Frailty is a complex geriatric syndrome that is often clinically characterized by five criteria: (1) Weight loss; (2) Reduced endurance; (3) Slowed gait speed; (4) Muscle weakness; and (5) Exhaustion, resulting in functional dependence (Fried et al., 2001). According to Fried et al. (2001), frailty can be assessed in terms of three phenotypes, or categories of frailty severity, which are defined by the sum of the five individual frailty criteria (i.e., 0: nonfrail, 1 or 2: prefrail, and 3–5: frail). Although frailty can exist independently, it may also co-exist in older adults with progressive neurological disorders, such as Parkinson's disease (PD) (Roland, Jakobi, Jones, & Powell, 2012). Co-morbidities and clinical symptoms interact between frailty and PD making identification of frailty in persons with PD challenging to diagnose (Powell, 2008). Few studies have examined how to identify frailty in the PD population (Ahmed et al., 2008, Lauretani et al., 2012).

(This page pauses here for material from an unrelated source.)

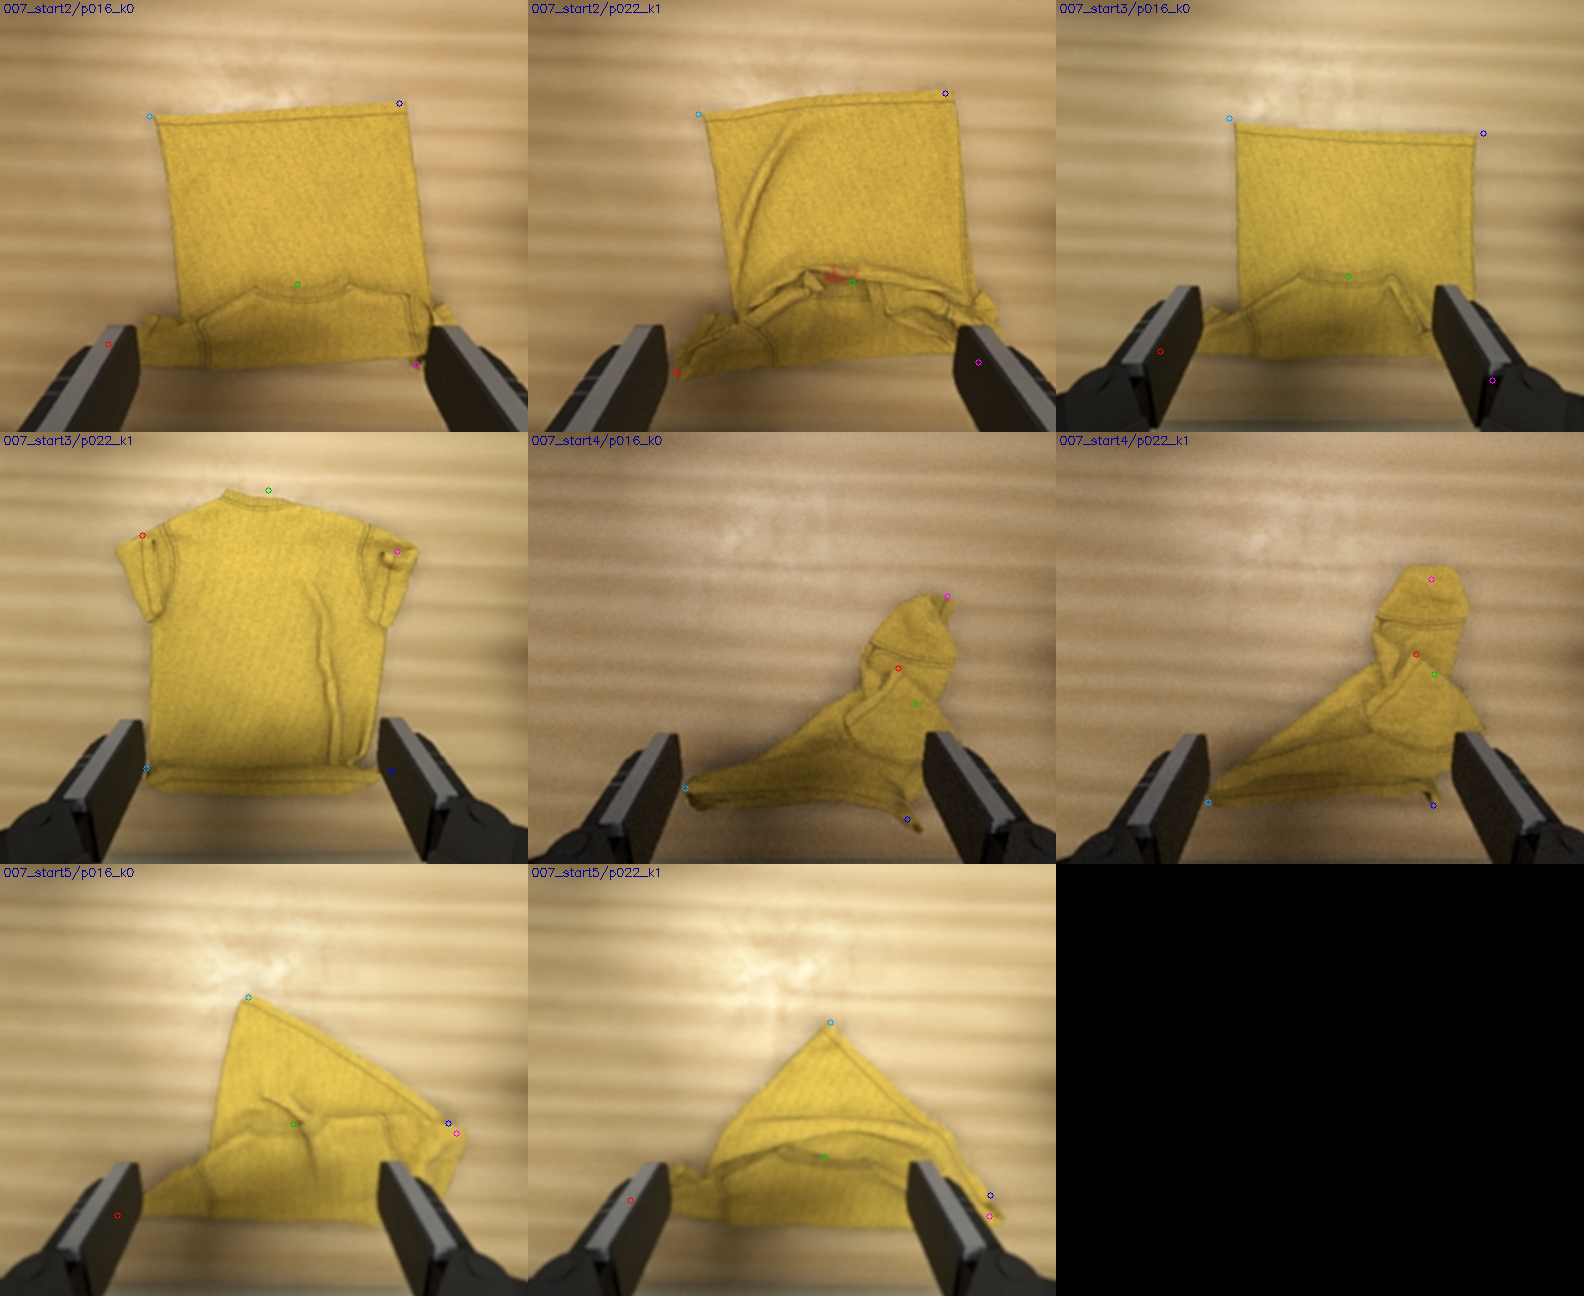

Electromyography (EMG) recordings provide a measure of muscle activity that governs movement associated with sustaining physical function. EMG detects the bioelectrical activity associated with muscle contractions that produce movements and reveals important neural changes associated with aging and decline in physical function (Clark et al., 2010a, Clark et al., 2011). Previous work from our laboratory has determined portable EMG devices as a viable means to record muscle activity in older adults during daily life and offer a method to detect frailty-, disease- and age-related differences in muscle activity required to execute movement (Harwood et al., 2011, Howe and Rafferty, 2009, Jakobi et al., 2008, Kern et al., 2001, Roland et al., 2013, Theou et al., 2010, Theou et al., 2011).

Recent investigations (Theou et al., 2010) have used EMG to quantify periods of muscle quiescence (gaps) and muscle activity (bursts) in frail older females as they went about their routine daily activities. As the level of frailty advanced the number of gaps increased while the duration of gaps decreased, and the number of bursts decreased while the burst duration increased (Theou et al., 2010). This study indicated that EMG can be used to identify persons of different frailty phenotypes. Quantification of muscle quiescence during daily life has also provided insight into underlying asymmetric functional decline and differential change in performance in males and females with PD (Roland et al., 2013). EMG recordings of daily muscle activity that detect stages of frailty have not yet been quantified in females with PD. Females with PD are an under-represented group in research, yet they experience greater functional decline (Leveille et al., 2000, Paganelli et al., 2006, Smith and Baltes, 1998) and often become frail more so than age-matched males (Fried et al., 2001). This suggests there is a need to investigate the implications of frailty on muscle activity during daily function in females with PD. Evidence demonstrates factors that contribute to frailty in non-neurological populations, such as age and physical activity, are not associated with frailty in persons with PD (Roland, Cornett, Theou, Jakobi, & Jones, 2012). Therefore, additional factors should be considered, such as muscle activity to better understand frailty within PD.

This study aims to determine if daily muscle activity differs between frailty phenotype in females with PD to facilitate identification of frailty. It is hypothesized that greater periods of muscle quiescence and shorter periods of muscle activity will occur and this change will be exacerbated as females with PD progress across frailty phenotypes. These changes in muscle characteristics will be observed, despite the presence of PD. Understanding how muscle activity changes across frailty phenotypes may help to inform interventions aimed at delaying frailty progression in females with PD. Application of this new-knowledge may improve clinical practice by providing an indicator of change in muscle activity that precipitates increased disability in PD.